本書のポイントは、1000年に一度という2011年の東日本大震災をターニングポイントとして、日本列島全体が地震の活動期、地球科学的に見た「動く大地の時代」に入ったということである。これが全ての議論のスタートである。

近い将来、我々が経験する自然災害は極めて巨大なものになる。我々は、東日本大震災の「余震」、「誘発地震(直下型地震)」、「三連動地震(南海トラフ地震)」、活火山の「噴火」という4つを、これからの人生のスケジュールに入れて考えなければならないのである。

地球は10数枚のプレートで覆われており、陸地や海はその上に乗っている。地球科学で聞かれる「プレ-トテクトニクス」というのは、このプレートが独立して運動することで、様々な地質現象が起こるという理論である。これは、1912年にドイツのアルフレート・ヴェーゲナーが提唱した大陸移動説をきっかけとする、比較的新しい理論である。
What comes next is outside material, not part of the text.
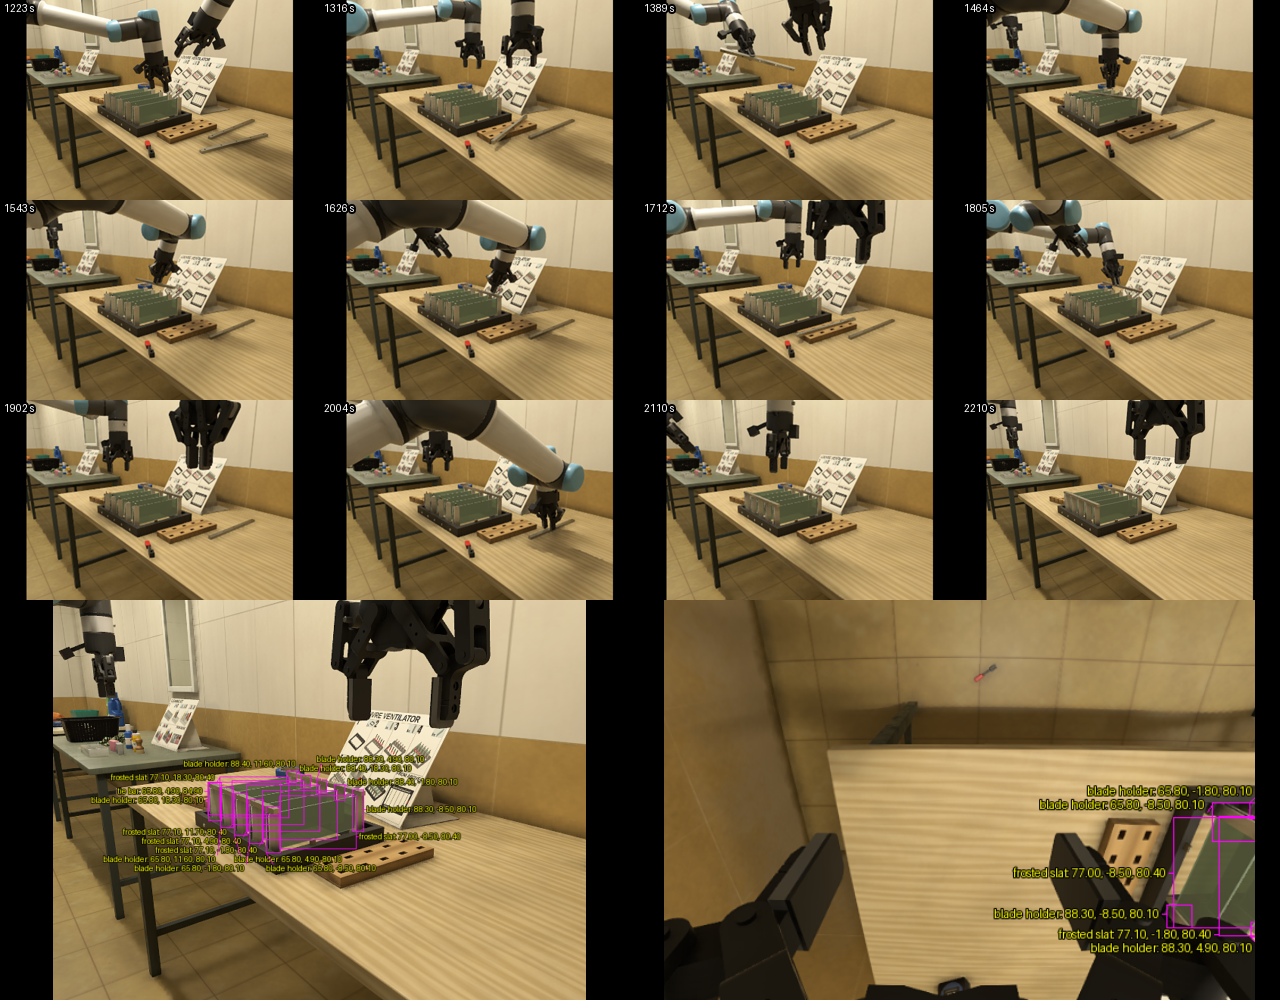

日本はこの10数枚のプレートの内、①北米プレート、②ユーラシアプレート、③太平洋プレート、④フィリピン海プレート、という4つのプレートの上に乗っており、宿命的に地震の多発地帯なのである。

[余震]

2011年3月11日、東北沖を震源とする東日本大震災は、太平洋プレートと北米プレートの境界にあたる海溝で起きた「海溝型地震」である。日本の観測史上最大規模というだけでなく、過去1000年に一回起きるかどうかという巨大地震だった。マグニチュード(M)は9.0であり、大地震の後に近接地域で多数発生する「余震」ですら、M7という巨大さである。2004年12月に起きたM9.1のスマトラ島沖地震の3か月後、スマトラ島の近くでM8.6の巨大地震が起きた。本震の震源域内でも余震は頻発したが、南方への余震の拡大は7年後まで続き、2010年10月にはM7.7、2012年1月にはM7.3の大地震を引き起こした。同様に、東日本大震災以降10年位は、今回と同じ震源域で、最大M8クラスの巨大余震が起きると考えられている。

[誘発地震]

「誘発地震」とは直下型地震のことで、これは陸の地下で起きるM7クラスの地震である。日本列島には「活断層」が2000本以上もある。首都圏も東北地方と同じ北米プレート上にあるため、ここでM7クラスの直下型地震が突然発生するかも知れない。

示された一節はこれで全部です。